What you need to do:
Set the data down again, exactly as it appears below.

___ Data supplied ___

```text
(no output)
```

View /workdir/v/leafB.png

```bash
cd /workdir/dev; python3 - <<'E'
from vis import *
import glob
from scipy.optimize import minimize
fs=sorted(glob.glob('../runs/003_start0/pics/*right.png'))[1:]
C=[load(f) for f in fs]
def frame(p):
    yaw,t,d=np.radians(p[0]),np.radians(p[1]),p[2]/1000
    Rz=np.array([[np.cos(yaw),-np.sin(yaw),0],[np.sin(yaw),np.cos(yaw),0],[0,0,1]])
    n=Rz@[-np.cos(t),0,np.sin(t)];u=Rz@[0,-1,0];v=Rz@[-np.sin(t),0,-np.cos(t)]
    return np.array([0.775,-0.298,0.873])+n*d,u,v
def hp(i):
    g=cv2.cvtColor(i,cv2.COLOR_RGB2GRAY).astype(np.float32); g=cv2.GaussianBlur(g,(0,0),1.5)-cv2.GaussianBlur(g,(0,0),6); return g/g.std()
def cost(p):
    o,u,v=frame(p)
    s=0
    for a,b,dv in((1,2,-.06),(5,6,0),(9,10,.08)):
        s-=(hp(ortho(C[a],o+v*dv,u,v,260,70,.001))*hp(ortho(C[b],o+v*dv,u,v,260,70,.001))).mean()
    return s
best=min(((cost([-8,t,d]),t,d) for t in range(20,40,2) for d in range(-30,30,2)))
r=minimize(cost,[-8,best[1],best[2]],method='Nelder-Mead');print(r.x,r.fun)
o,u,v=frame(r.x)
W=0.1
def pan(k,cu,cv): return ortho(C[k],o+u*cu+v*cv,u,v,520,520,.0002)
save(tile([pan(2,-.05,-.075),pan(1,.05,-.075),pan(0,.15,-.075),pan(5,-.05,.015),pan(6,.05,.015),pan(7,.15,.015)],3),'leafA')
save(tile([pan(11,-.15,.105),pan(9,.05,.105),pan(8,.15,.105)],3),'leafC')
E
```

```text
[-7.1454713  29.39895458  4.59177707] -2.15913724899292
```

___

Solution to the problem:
```text
(no output)
```

View /workdir/v/leafB.png

```bash
cd /workdir/dev; python3 - <<'E'
from vis import *
import glob
from scipy.optimize import minimize
fs=sorted(glob.glob('../runs/003_start0/pics/*right.png'))[1:]
C=[load(f) for f in fs]
def frame(p):
    yaw,t,d=np.radians(p[0]),np.radians(p[1]),p[2]/1000
    Rz=np.array([[np.cos(yaw),-np.sin(yaw),0],[np.sin(yaw),np.cos(yaw),0],[0,0,1]])
    n=Rz@[-np.cos(t),0,np.sin(t)];u=Rz@[0,-1,0];v=Rz@[-np.sin(t),0,-np.cos(t)]
    return np.array([0.775,-0.298,0.873])+n*d,u,v
def hp(i):
    g=cv2.cvtColor(i,cv2.COLOR_RGB2GRAY).astype(np.float32); g=cv2.GaussianBlur(g,(0,0),1.5)-cv2.GaussianBlur(g,(0,0),6); return g/g.std()
def cost(p):
    o,u,v=frame(p)
    s=0
    for a,b,dv in((1,2,-.06),(5,6,0),(9,10,.08)):
        s-=(hp(ortho(C[a],o+v*dv,u,v,260,70,.001))*hp(ortho(C[b],o+v*dv,u,v,260,70,.001))).mean()
    return s
best=min(((cost([-8,t,d]),t,d) for t in range(20,40,2) for d in range(-30,30,2)))
r=minimize(cost,[-8,best[1],best[2]],method='Nelder-Mead');print(r.x,r.fun)
o,u,v=frame(r.x)
W=0.1
def pan(k,cu,cv): return ortho(C[k],o+u*cu+v*cv,u,v,520,520,.0002)
save(tile([pan(2,-.05,-.075),pan(1,.05,-.075),pan(0,.15,-.075),pan(5,-.05,.015),pan(6,.05,.015),pan(7,.15,.015)],3),'leafA')
save(tile([pan(11,-.15,.105),pan(9,.05,.105),pan(8,.15,.105)],3),'leafC')
E
```

```text
[-7.1454713  29.39895458  4.59177707] -2.15913724899292
```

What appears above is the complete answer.